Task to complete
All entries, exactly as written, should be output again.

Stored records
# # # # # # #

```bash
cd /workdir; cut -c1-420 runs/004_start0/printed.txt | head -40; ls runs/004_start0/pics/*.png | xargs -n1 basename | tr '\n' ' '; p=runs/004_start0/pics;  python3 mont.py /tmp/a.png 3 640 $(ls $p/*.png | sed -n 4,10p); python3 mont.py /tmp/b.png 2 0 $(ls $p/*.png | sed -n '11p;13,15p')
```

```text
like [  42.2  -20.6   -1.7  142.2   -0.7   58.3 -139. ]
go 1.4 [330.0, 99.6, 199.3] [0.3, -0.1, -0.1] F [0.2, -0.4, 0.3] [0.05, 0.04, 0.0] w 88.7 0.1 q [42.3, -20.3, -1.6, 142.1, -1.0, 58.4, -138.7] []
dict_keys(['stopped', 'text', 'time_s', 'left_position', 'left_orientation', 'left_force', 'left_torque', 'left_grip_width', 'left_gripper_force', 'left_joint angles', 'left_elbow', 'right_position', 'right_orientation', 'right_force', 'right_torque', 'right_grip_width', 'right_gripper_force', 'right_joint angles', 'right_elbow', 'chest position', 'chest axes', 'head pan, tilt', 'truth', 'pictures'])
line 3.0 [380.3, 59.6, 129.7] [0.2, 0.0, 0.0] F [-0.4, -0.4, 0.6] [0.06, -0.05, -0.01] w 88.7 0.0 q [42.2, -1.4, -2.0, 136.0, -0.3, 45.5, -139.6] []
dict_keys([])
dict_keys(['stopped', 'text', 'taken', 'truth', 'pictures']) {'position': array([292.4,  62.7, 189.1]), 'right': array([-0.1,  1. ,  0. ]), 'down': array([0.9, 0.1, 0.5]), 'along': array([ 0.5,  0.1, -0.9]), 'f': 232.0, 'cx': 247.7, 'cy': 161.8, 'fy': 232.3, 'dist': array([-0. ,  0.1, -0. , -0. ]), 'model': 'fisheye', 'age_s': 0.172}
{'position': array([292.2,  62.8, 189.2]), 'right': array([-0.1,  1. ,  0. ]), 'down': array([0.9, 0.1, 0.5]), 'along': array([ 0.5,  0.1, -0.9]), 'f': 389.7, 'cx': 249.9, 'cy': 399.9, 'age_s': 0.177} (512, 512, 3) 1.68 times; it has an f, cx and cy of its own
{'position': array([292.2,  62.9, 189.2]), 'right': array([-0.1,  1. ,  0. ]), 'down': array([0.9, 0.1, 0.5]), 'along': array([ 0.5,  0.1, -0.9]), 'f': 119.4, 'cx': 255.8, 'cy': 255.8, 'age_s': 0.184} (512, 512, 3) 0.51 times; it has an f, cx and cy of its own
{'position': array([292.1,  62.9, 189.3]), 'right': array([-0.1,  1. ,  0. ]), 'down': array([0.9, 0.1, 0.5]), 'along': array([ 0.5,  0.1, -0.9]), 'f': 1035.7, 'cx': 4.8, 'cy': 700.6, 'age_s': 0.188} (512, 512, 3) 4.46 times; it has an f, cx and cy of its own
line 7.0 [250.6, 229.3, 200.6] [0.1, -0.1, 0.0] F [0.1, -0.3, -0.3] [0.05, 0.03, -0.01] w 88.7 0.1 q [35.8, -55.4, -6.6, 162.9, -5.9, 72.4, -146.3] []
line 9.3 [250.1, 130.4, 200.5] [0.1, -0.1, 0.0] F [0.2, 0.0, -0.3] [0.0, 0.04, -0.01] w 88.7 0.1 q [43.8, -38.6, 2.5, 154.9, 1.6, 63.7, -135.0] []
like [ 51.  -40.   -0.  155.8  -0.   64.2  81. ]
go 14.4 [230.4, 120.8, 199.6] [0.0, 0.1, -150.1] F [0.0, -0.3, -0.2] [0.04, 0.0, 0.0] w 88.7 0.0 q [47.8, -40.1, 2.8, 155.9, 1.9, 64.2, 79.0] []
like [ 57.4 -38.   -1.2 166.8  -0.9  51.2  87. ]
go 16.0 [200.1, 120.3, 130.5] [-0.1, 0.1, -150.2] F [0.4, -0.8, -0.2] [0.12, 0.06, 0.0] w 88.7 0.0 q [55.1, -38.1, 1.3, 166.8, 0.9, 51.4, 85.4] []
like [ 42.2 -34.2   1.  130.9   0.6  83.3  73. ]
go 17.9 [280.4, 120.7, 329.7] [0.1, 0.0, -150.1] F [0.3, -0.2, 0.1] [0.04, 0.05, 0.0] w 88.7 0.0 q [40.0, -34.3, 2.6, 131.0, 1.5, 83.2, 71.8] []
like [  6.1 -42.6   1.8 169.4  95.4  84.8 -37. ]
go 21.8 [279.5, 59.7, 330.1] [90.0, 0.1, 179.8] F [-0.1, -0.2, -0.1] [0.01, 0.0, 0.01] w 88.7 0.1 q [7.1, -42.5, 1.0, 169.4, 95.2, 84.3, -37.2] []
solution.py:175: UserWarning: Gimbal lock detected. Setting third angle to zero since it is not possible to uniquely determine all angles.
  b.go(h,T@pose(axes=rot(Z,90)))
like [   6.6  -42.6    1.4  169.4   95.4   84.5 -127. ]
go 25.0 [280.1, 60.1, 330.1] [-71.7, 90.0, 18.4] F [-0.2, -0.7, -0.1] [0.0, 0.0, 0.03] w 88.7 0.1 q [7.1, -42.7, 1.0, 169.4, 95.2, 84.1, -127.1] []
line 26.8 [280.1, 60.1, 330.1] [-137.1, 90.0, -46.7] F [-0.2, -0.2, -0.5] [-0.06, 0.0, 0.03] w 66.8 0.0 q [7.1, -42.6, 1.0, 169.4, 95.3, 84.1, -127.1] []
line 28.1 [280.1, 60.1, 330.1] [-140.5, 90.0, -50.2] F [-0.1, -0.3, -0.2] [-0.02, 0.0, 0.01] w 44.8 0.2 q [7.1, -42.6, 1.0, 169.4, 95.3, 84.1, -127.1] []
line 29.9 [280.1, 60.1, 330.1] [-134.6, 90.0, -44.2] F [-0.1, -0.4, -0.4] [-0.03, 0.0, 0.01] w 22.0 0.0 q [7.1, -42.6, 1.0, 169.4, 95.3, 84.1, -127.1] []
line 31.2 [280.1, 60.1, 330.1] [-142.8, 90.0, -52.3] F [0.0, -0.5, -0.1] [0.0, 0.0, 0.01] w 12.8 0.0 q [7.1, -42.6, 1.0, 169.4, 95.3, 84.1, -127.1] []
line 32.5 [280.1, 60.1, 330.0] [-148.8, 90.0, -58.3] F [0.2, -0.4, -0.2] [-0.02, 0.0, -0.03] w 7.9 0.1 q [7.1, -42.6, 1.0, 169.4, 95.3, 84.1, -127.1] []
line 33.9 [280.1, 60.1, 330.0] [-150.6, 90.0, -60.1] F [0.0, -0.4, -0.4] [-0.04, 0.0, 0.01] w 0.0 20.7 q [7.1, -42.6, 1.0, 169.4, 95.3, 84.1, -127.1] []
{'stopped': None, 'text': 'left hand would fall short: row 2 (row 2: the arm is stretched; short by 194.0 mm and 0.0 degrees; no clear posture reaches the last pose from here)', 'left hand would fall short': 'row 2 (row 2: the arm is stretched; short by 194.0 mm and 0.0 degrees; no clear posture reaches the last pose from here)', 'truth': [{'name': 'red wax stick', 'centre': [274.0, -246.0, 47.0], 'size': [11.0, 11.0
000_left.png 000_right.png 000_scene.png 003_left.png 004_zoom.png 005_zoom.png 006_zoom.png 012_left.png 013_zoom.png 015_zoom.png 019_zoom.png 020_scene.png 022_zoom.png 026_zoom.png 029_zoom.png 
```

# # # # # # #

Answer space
```bash
cd /workdir; cut -c1-420 runs/004_start0/printed.txt | head -40; ls runs/004_start0/pics/*.png | xargs -n1 basename | tr '\n' ' '; p=runs/004_start0/pics;  python3 mont.py /tmp/a.png 3 640 $(ls $p/*.png | sed -n 4,10p); python3 mont.py /tmp/b.png 2 0 $(ls $p/*.png | sed -n '11p;13,15p')
```

```text
like [  42.2  -20.6   -1.7  142.2   -0.7   58.3 -139. ]
go 1.4 [330.0, 99.6, 199.3] [0.3, -0.1, -0.1] F [0.2, -0.4, 0.3] [0.05, 0.04, 0.0] w 88.7 0.1 q [42.3, -20.3, -1.6, 142.1, -1.0, 58.4, -138.7] []
dict_keys(['stopped', 'text', 'time_s', 'left_position', 'left_orientation', 'left_force', 'left_torque', 'left_grip_width', 'left_gripper_force', 'left_joint angles', 'left_elbow', 'right_position', 'right_orientation', 'right_force', 'right_torque', 'right_grip_width', 'right_gripper_force', 'right_joint angles', 'right_elbow', 'chest position', 'chest axes', 'head pan, tilt', 'truth', 'pictures'])
line 3.0 [380.3, 59.6, 129.7] [0.2, 0.0, 0.0] F [-0.4, -0.4, 0.6] [0.06, -0.05, -0.01] w 88.7 0.0 q [42.2, -1.4, -2.0, 136.0, -0.3, 45.5, -139.6] []
dict_keys([])
dict_keys(['stopped', 'text', 'taken', 'truth', 'pictures']) {'position': array([292.4,  62.7, 189.1]), 'right': array([-0.1,  1. ,  0. ]), 'down': array([0.9, 0.1, 0.5]), 'along': array([ 0.5,  0.1, -0.9]), 'f': 232.0, 'cx': 247.7, 'cy': 161.8, 'fy': 232.3, 'dist': array([-0. ,  0.1, -0. , -0. ]), 'model': 'fisheye', 'age_s': 0.172}
{'position': array([292.2,  62.8, 189.2]), 'right': array([-0.1,  1. ,  0. ]), 'down': array([0.9, 0.1, 0.5]), 'along': array([ 0.5,  0.1, -0.9]), 'f': 389.7, 'cx': 249.9, 'cy': 399.9, 'age_s': 0.177} (512, 512, 3) 1.68 times; it has an f, cx and cy of its own
{'position': array([292.2,  62.9, 189.2]), 'right': array([-0.1,  1. ,  0. ]), 'down': array([0.9, 0.1, 0.5]), 'along': array([ 0.5,  0.1, -0.9]), 'f': 119.4, 'cx': 255.8, 'cy': 255.8, 'age_s': 0.184} (512, 512, 3) 0.51 times; it has an f, cx and cy of its own
{'position': array([292.1,  62.9, 189.3]), 'right': array([-0.1,  1. ,  0. ]), 'down': array([0.9, 0.1, 0.5]), 'along': array([ 0.5,  0.1, -0.9]), 'f': 1035.7, 'cx': 4.8, 'cy': 700.6, 'age_s': 0.188} (512, 512, 3) 4.46 times; it has an f, cx and cy of its own
line 7.0 [250.6, 229.3, 200.6] [0.1, -0.1, 0.0] F [0.1, -0.3, -0.3] [0.05, 0.03, -0.01] w 88.7 0.1 q [35.8, -55.4, -6.6, 162.9, -5.9, 72.4, -146.3] []
line 9.3 [250.1, 130.4, 200.5] [0.1, -0.1, 0.0] F [0.2, 0.0, -0.3] [0.0, 0.04, -0.01] w 88.7 0.1 q [43.8, -38.6, 2.5, 154.9, 1.6, 63.7, -135.0] []
like [ 51.  -40.   -0.  155.8  -0.   64.2  81. ]
go 14.4 [230.4, 120.8, 199.6] [0.0, 0.1, -150.1] F [0.0, -0.3, -0.2] [0.04, 0.0, 0.0] w 88.7 0.0 q [47.8, -40.1, 2.8, 155.9, 1.9, 64.2, 79.0] []
like [ 57.4 -38.   -1.2 166.8  -0.9  51.2  87. ]
go 16.0 [200.1, 120.3, 130.5] [-0.1, 0.1, -150.2] F [0.4, -0.8, -0.2] [0.12, 0.06, 0.0] w 88.7 0.0 q [55.1, -38.1, 1.3, 166.8, 0.9, 51.4, 85.4] []
like [ 42.2 -34.2   1.  130.9   0.6  83.3  73. ]
go 17.9 [280.4, 120.7, 329.7] [0.1, 0.0, -150.1] F [0.3, -0.2, 0.1] [0.04, 0.05, 0.0] w 88.7 0.0 q [40.0, -34.3, 2.6, 131.0, 1.5, 83.2, 71.8] []
like [  6.1 -42.6   1.8 169.4  95.4  84.8 -37. ]
go 21.8 [279.5, 59.7, 330.1] [90.0, 0.1, 179.8] F [-0.1, -0.2, -0.1] [0.01, 0.0, 0.01] w 88.7 0.1 q [7.1, -42.5, 1.0, 169.4, 95.2, 84.3, -37.2] []
solution.py:175: UserWarning: Gimbal lock detected. Setting third angle to zero since it is not possible to uniquely determine all angles.
  b.go(h,T@pose(axes=rot(Z,90)))
like [   6.6  -42.6    1.4  169.4   95.4   84.5 -127. ]
go 25.0 [280.1, 60.1, 330.1] [-71.7, 90.0, 18.4] F [-0.2, -0.7, -0.1] [0.0, 0.0, 0.03] w 88.7 0.1 q [7.1, -42.7, 1.0, 169.4, 95.2, 84.1, -127.1] []
line 26.8 [280.1, 60.1, 330.1] [-137.1, 90.0, -46.7] F [-0.2, -0.2, -0.5] [-0.06, 0.0, 0.03] w 66.8 0.0 q [7.1, -42.6, 1.0, 169.4, 95.3, 84.1, -127.1] []
line 28.1 [280.1, 60.1, 330.1] [-140.5, 90.0, -50.2] F [-0.1, -0.3, -0.2] [-0.02, 0.0, 0.01] w 44.8 0.2 q [7.1, -42.6, 1.0, 169.4, 95.3, 84.1, -127.1] []
line 29.9 [280.1, 60.1, 330.1] [-134.6, 90.0, -44.2] F [-0.1, -0.4, -0.4] [-0.03, 0.0, 0.01] w 22.0 0.0 q [7.1, -42.6, 1.0, 169.4, 95.3, 84.1, -127.1] []
line 31.2 [280.1, 60.1, 330.1] [-142.8, 90.0, -52.3] F [0.0, -0.5, -0.1] [0.0, 0.0, 0.01] w 12.8 0.0 q [7.1, -42.6, 1.0, 169.4, 95.3, 84.1, -127.1] []
line 32.5 [280.1, 60.1, 330.0] [-148.8, 90.0, -58.3] F [0.2, -0.4, -0.2] [-0.02, 0.0, -0.03] w 7.9 0.1 q [7.1, -42.6, 1.0, 169.4, 95.3, 84.1, -127.1] []
line 33.9 [280.1, 60.1, 330.0] [-150.6, 90.0, -60.1] F [0.0, -0.4, -0.4] [-0.04, 0.0, 0.01] w 0.0 20.7 q [7.1, -42.6, 1.0, 169.4, 95.3, 84.1, -127.1] []
{'stopped': None, 'text': 'left hand would fall short: row 2 (row 2: the arm is stretched; short by 194.0 mm and 0.0 degrees; no clear posture reaches the last pose from here)', 'left hand would fall short': 'row 2 (row 2: the arm is stretched; short by 194.0 mm and 0.0 degrees; no clear posture reaches the last pose from here)', 'truth': [{'name': 'red wax stick', 'centre': [274.0, -246.0, 47.0], 'size': [11.0, 11.0
000_left.png 000_right.png 000_scene.png 003_left.png 004_zoom.png 005_zoom.png 006_zoom.png 012_left.png 013_zoom.png 015_zoom.png 019_zoom.png 020_scene.png 022_zoom.png 026_zoom.png 029_zoom.png 
```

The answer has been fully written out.